Pinker in a nutshell: "Our dark side is driven by a evolution-based propensity toward predation and dominance. On the angelic side, we have, or at least can learn, some degree of self-control, which allows us to inhibit dark tendencies." (Quote from Robert Epstein, image credit Viking Adult)
As might be anticipated from the list of impugned ideas, Pinker puts himself on the side of "science, reason, secularism, Darwinism and the ideal of progress". He sees himself as an advocate of Enlightenment Humanism. The article stimulating this blog appears in the Comment section of Nature, signifying that the science community in general is willing to promote such views. It is something of a challenge to scientists and historians who take a different approach to these issues, because their scholarship is already undermined by Pinker's labels for them: "the romantic, the religious, the nostalgic and the cynical".
Those who are accustomed to saying that science deals with "How?" questions and religion deals with "Why?" questions have a real problem with Pinker's article, because it appears in a leading science journal and is all about why humans behave the way they do. The philosophical stance of much modern science treats morality, ethics, social behaviour and much else as a sub-set of phenomena in the natural world.

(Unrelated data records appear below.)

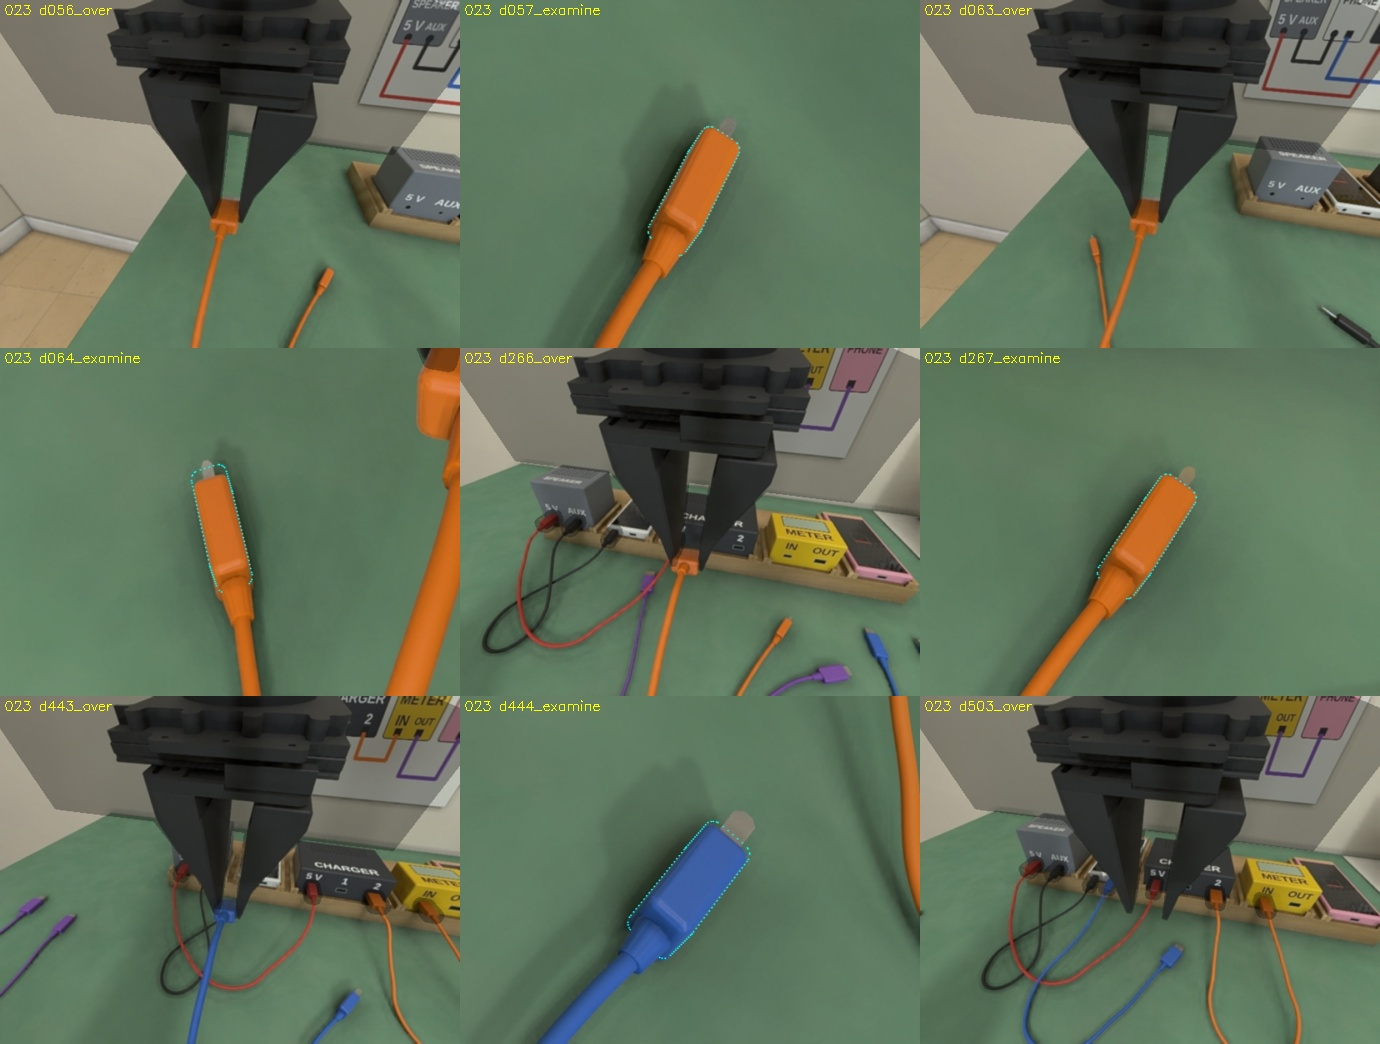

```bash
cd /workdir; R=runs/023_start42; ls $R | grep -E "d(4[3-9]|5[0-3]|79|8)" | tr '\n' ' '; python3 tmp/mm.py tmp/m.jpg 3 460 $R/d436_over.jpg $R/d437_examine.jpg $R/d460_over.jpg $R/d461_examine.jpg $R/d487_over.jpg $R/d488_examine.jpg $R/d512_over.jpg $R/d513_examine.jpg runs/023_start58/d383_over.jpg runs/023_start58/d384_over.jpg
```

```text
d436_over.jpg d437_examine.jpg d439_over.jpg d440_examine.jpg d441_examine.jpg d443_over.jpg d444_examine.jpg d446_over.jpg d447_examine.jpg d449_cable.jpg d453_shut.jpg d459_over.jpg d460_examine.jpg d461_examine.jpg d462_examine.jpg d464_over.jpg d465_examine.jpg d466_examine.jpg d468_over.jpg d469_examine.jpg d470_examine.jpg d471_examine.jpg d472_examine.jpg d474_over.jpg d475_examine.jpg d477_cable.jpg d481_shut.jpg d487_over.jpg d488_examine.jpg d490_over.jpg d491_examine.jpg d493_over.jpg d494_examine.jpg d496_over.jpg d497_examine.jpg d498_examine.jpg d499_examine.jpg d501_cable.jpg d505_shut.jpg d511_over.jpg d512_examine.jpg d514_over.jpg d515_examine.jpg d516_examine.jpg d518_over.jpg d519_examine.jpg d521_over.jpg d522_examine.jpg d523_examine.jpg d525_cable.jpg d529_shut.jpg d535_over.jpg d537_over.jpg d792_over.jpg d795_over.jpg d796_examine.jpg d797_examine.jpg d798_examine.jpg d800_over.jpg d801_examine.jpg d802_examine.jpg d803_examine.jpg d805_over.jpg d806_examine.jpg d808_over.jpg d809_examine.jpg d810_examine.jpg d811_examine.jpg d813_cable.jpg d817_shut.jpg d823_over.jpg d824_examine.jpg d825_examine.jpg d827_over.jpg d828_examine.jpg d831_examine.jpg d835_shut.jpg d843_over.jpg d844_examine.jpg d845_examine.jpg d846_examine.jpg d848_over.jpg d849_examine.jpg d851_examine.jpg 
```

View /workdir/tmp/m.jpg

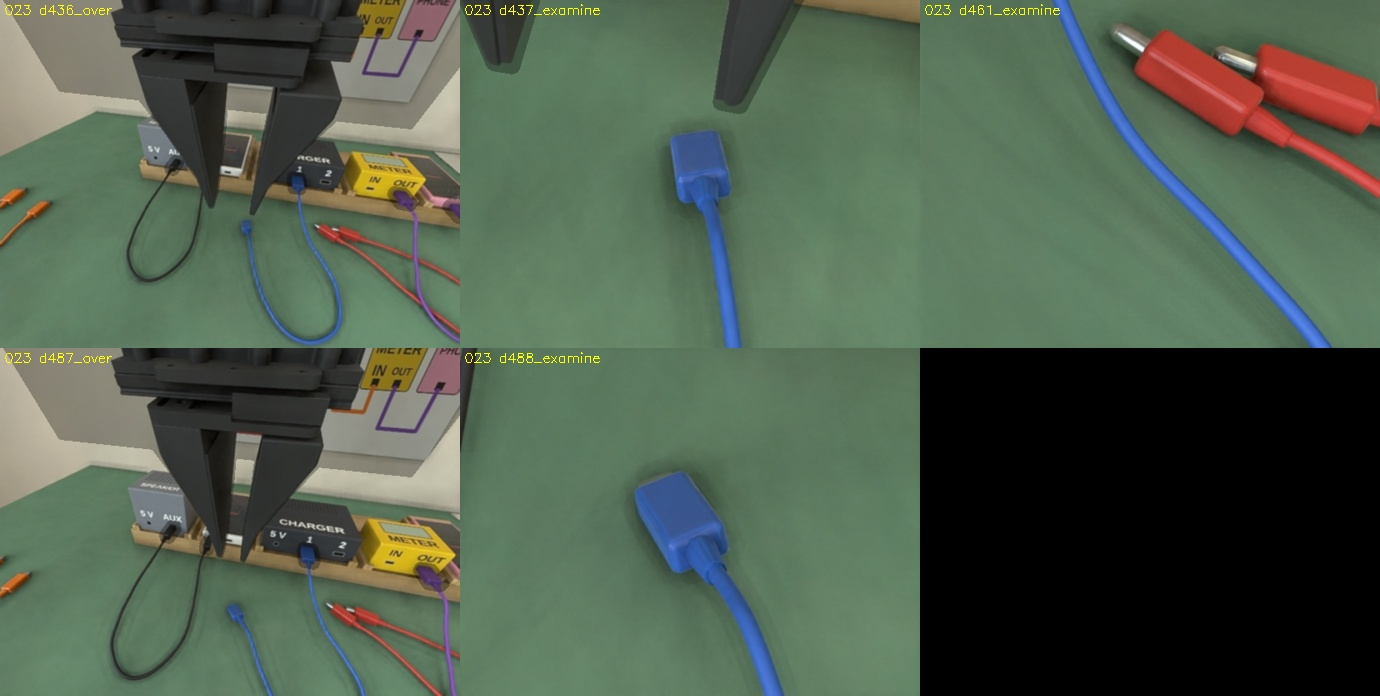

The essay in Nature is remarkably light on evidence, although references are provided on the web version and Pinker's new book on this theme makes reference to much relevant data. Undoubtedly, we are not short of data, but the challenge is in selecting relevant data and constructing a robust interpretation of these data. History provides a warning. Before the First World War, there were numerous voices making optimistic noises about the world being bathed in peace. The 1911 issue edition of the Encyclopaedia Britannica carried a prediction by Sir Thomas Barclay that "in no distant future, life among nations" would be characterized by "law, order and peace among men". We look back on that and see it as a cultural relic of the Victorian age, when the idea of progress for civilised society seemed compelling. Such idealism appeared to be swept away by the military ambitions of a highly civilised nation. But in more recent years, the same vision is being promoted. Mueller (2009) is cited by Pinker as a source, and this paper sets out to make the case again for the decline of armed conflict:
"It may be time to revisit the visions and optimism of a century ago and to assess the massive intervening literature on war because we may be reaching a point where war - in both its international and civil varieties - ceases, or nearly ceases, to exist, a remarkable development that has attracted little notice."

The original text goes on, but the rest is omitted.